What business problem does Like acquisition solve?

This is a question a brand planner friend of mine inadvertently asked during a recent discussion. It’s since struck me that there are a few issues it uncovers that are in some sense trivial but I think worth discussion. I think the major distinction between the normal application of strategic planning to solve business problems and the building of Facebook communities in an immediate sense is that the building of the community doesnt directly solve the same business problem. It is merely an asset that can be leveraged to solve the same business problem the communications strategy seeks to solve increasingly into the future. Its an obvious point but as an owned channel it is a pipeline through which the broader communications strategy can get to market as it is built and gains scale.

Potentially though there is a broader business problem that building Facebook communities achieves. Which is the need for brands to build their own communications channels populated by advocates, which can subsequently advocate to their friends, driving penetration, because consumers are increasingly hard to reach and are generally indifferent to advertising given the oversupply of un-engaging branded communications.

So in effect it doesn’t solve that same problem, but can be used to in the future. However it does solve a broader problem being the brands increasing inability to effectively reach consumers, which advocacy activation can assist in solving.


One way to create advocacy – enable fans to give to their friends

In digital marketing of any form there is a constant eye kept on what value we are adding to users and how we are incentivising them to engage with or participate with branded initiatives. The incentives can be many and in many social media initiatives takes the form of free stuff. In digital executions it involves positive user experience or entertainment. But an incentive that is central to the idea of social media is that of making kudos available to the initial user. If you can not just give someone something directly but allow them to derive social kudos as a result of participating in the brands initiative that is much stronger than rewarding them individually.

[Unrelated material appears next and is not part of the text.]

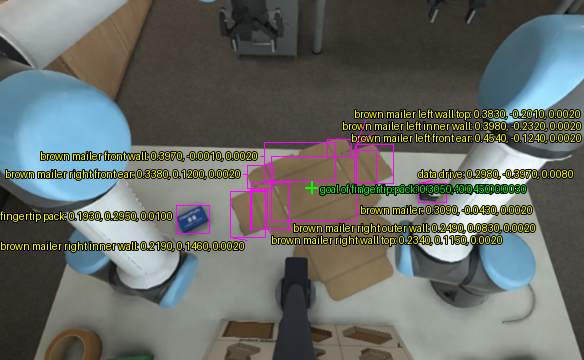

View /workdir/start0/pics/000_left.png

Viral video is a great way of doing this because it lets the initial user derive social kudos if they were the first one in their immediate social circle to break the viral. It is an act of giving by the initial user to their friends in return for social capital, kudos. So lets look for other ways to leverage this directly. One way I am increasingly a fan of is enabling advocacy in this way by letting fans give something to their friends instead of giving to the fan. It is something I have currently in development with a couple of clients and I think it could work very well. So for example instead of the fan getting something for free, they get a link that is Facebook connected through which they select a friend which will get something for free. Its earn social capital for the fan, the friend gets something for free, and in the case of Facebook communities might also earn the brand an additional fan.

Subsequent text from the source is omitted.